(April 18, 2018 / CAMERA Arabic)
Huffington Post Arabic has shuttered its doors. Leaving aside what prompted the powers that be to discontinue publishing their materials under the well-known and longstanding Huffington Post brand, it’s important to note that, with the closing of the Arabic site, the Muslim Brotherhood and its supporters, such as Hamas, have lost an important mouthpiece.
Shortly after Huffington Post Arabic‘s 2015 launch, The Guardian’s Brian Whitaker charged “that [Wadah Khanfar] the editorial director of Huffington Post‘s Arabic offshoot is a Qatari known for his pro-Islamist stance, and its Egyptian editor-in-chief is a self-declared member of the Muslim Brotherhood.”
Khanfar, the former editorial director of Huffington Post Arabic, previously served as director general of Qatar’s Al Jazeera.

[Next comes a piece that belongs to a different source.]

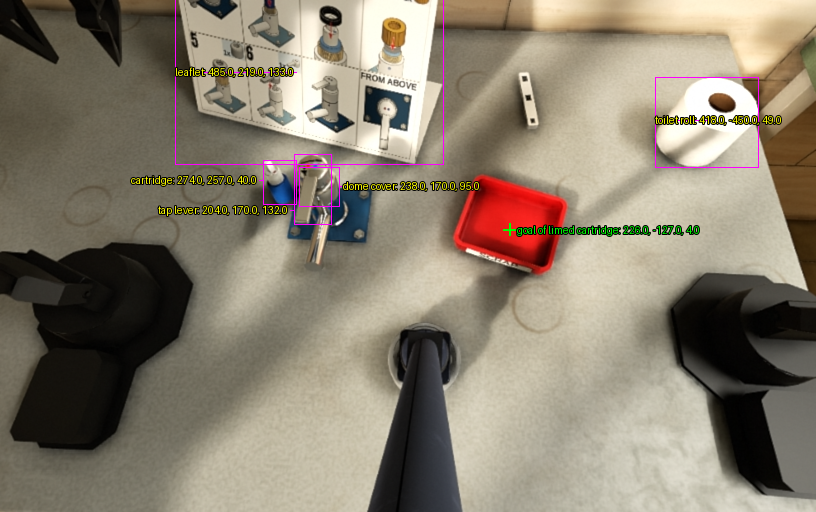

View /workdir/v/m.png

A synergy between the two news outlets, with Khanfar as the apparent conduit, foreshadowed his later role at the American site.

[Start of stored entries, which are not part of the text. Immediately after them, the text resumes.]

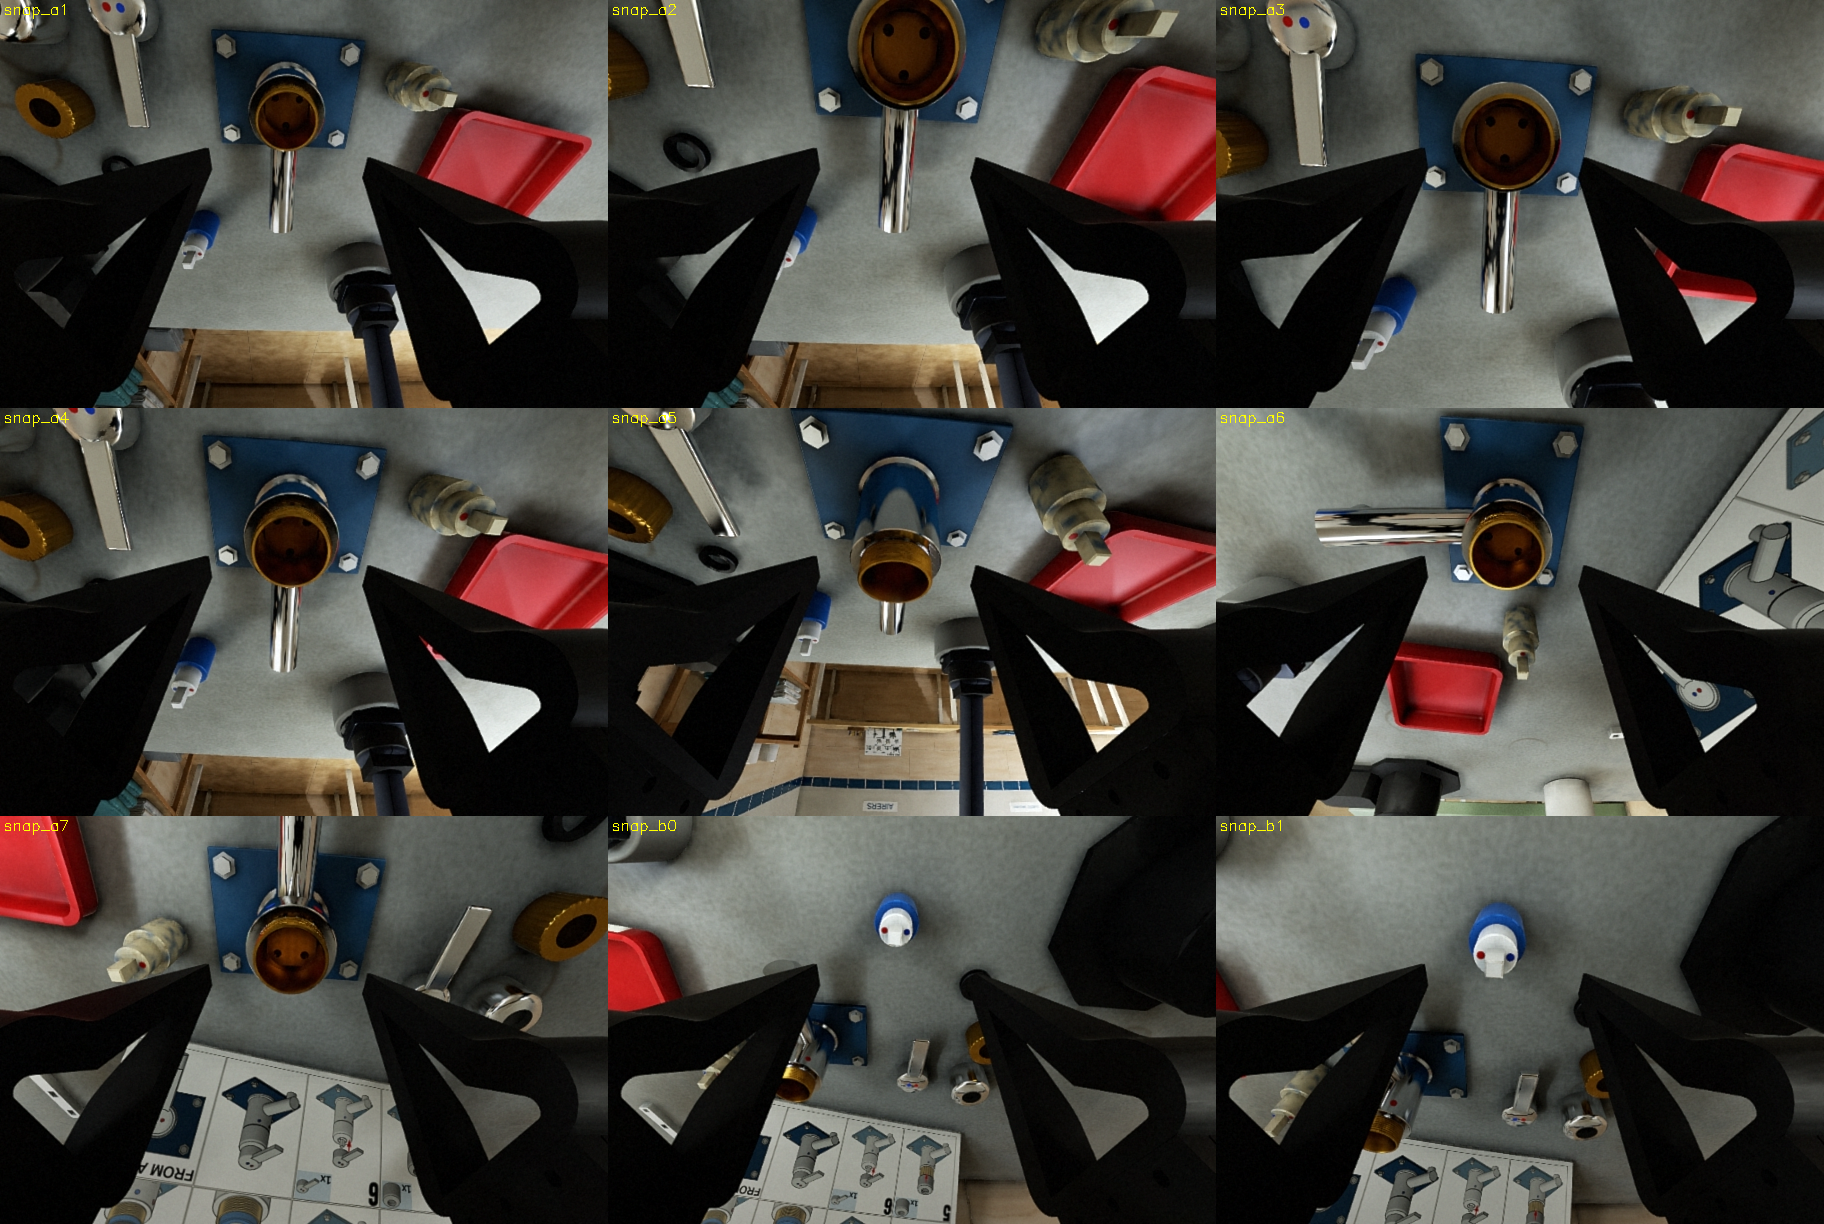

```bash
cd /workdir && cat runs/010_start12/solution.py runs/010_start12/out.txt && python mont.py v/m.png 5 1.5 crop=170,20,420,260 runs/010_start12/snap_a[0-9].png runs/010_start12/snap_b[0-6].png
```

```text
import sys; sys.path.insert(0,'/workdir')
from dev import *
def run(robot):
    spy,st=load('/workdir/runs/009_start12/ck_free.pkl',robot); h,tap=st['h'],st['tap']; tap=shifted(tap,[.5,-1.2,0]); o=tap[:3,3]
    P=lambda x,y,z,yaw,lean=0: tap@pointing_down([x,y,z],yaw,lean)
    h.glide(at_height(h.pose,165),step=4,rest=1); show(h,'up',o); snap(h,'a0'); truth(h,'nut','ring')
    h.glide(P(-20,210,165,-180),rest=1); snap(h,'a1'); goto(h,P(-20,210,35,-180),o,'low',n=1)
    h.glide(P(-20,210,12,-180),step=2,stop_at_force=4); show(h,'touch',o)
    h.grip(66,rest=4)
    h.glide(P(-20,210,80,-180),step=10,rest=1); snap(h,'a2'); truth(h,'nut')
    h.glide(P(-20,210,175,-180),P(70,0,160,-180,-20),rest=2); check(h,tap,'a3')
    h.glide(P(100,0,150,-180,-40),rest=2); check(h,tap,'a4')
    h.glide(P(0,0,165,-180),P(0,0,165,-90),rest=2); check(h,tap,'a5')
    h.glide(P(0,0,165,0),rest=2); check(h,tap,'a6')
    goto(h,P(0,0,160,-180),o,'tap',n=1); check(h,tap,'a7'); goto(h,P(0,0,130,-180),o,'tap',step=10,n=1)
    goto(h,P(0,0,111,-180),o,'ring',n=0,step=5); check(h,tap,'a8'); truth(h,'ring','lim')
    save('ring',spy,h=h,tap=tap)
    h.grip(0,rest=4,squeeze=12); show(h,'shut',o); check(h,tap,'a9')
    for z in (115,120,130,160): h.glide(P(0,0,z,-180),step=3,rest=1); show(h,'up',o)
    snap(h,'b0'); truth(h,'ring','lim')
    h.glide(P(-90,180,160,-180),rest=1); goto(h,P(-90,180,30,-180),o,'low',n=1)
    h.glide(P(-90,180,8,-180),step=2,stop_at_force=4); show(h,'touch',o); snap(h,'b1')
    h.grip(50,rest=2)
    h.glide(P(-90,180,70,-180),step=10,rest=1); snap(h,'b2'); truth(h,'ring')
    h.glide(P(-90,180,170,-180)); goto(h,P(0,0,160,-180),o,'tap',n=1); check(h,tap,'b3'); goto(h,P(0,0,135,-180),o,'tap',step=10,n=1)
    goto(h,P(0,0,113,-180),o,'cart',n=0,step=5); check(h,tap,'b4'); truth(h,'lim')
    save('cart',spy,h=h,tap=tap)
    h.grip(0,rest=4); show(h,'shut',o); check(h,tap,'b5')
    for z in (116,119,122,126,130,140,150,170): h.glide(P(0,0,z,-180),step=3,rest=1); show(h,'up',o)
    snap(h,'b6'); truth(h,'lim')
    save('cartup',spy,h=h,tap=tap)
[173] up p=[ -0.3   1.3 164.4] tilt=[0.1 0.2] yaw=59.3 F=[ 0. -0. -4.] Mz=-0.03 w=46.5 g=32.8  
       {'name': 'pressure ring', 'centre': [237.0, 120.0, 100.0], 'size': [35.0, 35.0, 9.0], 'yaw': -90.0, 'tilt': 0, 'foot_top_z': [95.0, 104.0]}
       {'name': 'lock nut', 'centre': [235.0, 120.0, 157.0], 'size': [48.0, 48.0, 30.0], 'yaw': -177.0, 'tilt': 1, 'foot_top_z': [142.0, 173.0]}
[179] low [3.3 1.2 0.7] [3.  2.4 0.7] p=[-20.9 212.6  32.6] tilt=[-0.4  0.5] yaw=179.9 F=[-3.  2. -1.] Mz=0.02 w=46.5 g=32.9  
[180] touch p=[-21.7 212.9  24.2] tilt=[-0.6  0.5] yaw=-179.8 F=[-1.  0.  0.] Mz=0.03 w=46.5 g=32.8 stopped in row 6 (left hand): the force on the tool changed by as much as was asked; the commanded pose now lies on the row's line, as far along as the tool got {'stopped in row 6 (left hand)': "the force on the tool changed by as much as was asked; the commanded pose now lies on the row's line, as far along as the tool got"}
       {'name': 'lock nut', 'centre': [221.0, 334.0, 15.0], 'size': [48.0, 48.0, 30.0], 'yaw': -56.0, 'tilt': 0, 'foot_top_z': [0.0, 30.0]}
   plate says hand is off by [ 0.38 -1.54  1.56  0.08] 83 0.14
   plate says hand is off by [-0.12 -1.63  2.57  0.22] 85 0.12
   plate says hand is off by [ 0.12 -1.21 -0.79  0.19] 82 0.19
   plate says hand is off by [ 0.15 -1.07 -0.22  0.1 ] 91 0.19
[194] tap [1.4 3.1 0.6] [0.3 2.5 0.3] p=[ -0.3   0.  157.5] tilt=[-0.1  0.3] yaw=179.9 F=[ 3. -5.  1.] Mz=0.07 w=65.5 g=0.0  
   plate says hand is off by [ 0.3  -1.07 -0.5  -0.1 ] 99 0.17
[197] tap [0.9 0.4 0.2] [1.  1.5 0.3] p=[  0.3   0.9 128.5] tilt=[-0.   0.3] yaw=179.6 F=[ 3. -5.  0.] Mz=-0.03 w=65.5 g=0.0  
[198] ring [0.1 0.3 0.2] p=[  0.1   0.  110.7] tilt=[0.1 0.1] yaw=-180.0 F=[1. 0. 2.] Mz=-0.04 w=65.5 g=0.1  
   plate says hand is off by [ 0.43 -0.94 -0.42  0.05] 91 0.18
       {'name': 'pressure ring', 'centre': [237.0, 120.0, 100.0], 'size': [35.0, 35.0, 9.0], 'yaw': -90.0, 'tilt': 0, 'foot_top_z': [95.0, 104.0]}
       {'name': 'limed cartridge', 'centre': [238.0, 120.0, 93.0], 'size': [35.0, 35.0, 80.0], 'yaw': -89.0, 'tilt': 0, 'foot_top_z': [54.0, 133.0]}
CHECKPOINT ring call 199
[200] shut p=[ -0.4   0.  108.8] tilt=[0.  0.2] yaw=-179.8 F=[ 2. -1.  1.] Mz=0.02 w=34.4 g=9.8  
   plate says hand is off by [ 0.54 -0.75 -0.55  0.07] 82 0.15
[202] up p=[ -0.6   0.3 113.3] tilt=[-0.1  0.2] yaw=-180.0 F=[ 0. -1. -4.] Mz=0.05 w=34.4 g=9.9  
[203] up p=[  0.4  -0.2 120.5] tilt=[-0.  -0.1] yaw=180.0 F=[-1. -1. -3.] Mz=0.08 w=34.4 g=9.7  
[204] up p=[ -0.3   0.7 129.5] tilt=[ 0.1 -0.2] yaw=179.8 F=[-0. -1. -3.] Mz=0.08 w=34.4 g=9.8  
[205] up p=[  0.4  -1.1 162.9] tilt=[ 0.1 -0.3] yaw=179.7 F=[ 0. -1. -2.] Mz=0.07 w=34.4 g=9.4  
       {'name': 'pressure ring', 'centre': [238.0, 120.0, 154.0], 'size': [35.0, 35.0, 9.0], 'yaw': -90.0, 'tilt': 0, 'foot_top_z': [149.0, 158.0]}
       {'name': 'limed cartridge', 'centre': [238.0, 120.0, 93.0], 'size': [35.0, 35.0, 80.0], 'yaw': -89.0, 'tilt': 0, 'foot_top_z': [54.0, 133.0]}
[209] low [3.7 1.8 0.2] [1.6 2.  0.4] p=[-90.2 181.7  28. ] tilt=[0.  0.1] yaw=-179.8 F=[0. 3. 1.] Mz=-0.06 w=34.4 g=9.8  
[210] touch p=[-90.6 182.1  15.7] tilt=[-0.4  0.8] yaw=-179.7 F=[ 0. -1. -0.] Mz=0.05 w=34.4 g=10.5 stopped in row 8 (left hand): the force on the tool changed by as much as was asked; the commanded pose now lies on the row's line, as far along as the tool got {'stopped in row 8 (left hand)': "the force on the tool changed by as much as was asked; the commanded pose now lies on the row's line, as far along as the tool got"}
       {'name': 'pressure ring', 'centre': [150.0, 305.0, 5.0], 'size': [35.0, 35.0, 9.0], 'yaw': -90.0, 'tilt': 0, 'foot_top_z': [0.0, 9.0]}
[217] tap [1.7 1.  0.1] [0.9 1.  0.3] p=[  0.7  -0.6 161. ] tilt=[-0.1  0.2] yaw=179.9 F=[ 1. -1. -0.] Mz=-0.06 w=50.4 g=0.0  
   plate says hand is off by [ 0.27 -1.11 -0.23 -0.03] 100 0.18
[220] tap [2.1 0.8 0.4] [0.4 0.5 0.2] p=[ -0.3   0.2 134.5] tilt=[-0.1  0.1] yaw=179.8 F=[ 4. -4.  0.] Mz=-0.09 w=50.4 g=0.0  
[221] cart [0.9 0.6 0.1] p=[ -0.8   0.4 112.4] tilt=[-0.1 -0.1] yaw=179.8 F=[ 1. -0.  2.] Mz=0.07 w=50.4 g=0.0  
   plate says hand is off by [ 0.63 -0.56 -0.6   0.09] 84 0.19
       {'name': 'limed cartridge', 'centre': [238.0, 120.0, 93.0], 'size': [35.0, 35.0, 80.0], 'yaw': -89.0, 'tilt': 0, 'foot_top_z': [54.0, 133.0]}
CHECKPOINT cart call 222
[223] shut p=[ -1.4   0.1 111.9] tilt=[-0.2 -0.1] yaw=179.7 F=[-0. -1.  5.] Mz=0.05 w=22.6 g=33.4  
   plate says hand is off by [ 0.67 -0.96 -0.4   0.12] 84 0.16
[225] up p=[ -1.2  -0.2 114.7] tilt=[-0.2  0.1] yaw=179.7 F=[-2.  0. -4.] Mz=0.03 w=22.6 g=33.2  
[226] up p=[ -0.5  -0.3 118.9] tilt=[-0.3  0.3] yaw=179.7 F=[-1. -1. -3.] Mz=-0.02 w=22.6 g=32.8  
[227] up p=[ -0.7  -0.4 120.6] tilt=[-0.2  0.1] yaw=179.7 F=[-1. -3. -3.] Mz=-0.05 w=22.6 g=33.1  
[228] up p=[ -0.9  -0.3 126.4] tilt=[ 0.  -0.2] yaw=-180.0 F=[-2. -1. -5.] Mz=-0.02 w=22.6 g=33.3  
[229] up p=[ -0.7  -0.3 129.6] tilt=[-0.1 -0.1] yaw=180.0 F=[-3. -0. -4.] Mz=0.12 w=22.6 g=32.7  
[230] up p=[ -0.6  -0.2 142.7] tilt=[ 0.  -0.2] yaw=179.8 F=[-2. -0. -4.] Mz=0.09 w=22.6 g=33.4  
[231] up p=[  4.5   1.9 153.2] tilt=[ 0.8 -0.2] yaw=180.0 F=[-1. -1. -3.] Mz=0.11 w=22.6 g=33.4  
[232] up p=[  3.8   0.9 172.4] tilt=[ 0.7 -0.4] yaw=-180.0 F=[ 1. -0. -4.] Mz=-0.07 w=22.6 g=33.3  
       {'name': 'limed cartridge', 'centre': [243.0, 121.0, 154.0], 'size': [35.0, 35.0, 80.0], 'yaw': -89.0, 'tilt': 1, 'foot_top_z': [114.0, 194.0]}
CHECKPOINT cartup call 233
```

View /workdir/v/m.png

While the web site operated thanks to the American principle of freedom of the press, on numerous occasions it failed to uphold key Western tenets of professional journalism. For instance, there was not a single other media outlet in the Arabic language that operated with the pretense of providing serious coverage, and yet which simultaneously gave voice to expressions like “the Zionist enemy” or “the Israeli entity.”
In addition, no other Western news site so diligently served the role as spokesperson for senior Hamas members by republishing declarations previously appearing in Hamas media outlets. Moreover, Huffington Post Arabic violated a basic journalistic standard by using Hamas material without informing its readers of the source.
Thus, the Huffington Post did not manage to impart professional journalistic standards and practices for serious coverage into the realm of Arabic-language Western media outlets. To the contrary, from the moment that a Qatari company gained ownership of the Arabic site, it served as a tool in the political and media conflict between Doha and a number of Arab and Gulf capitals. Qatar’s fingerprints were all over the Huffington Post site, and this carries over into the new incarnation of the site, Arabi Post.
While it was possible to send feedback and even prompt corrections at Huffington Post Arabic, the new site does not provide any means of communication. Nor does it provide any information about its ownership. It is not possible to verify whether Huffington Post Arabic editors maintain their positions at the new site.
In any event, as the Arabic proverb says: “The ass who goes looking for horns returns without ears.” The Huffington Post Arabic editors attempt to plant a new discourse into Arabic-language Western media outlets was a failure, costing them their imprimatur.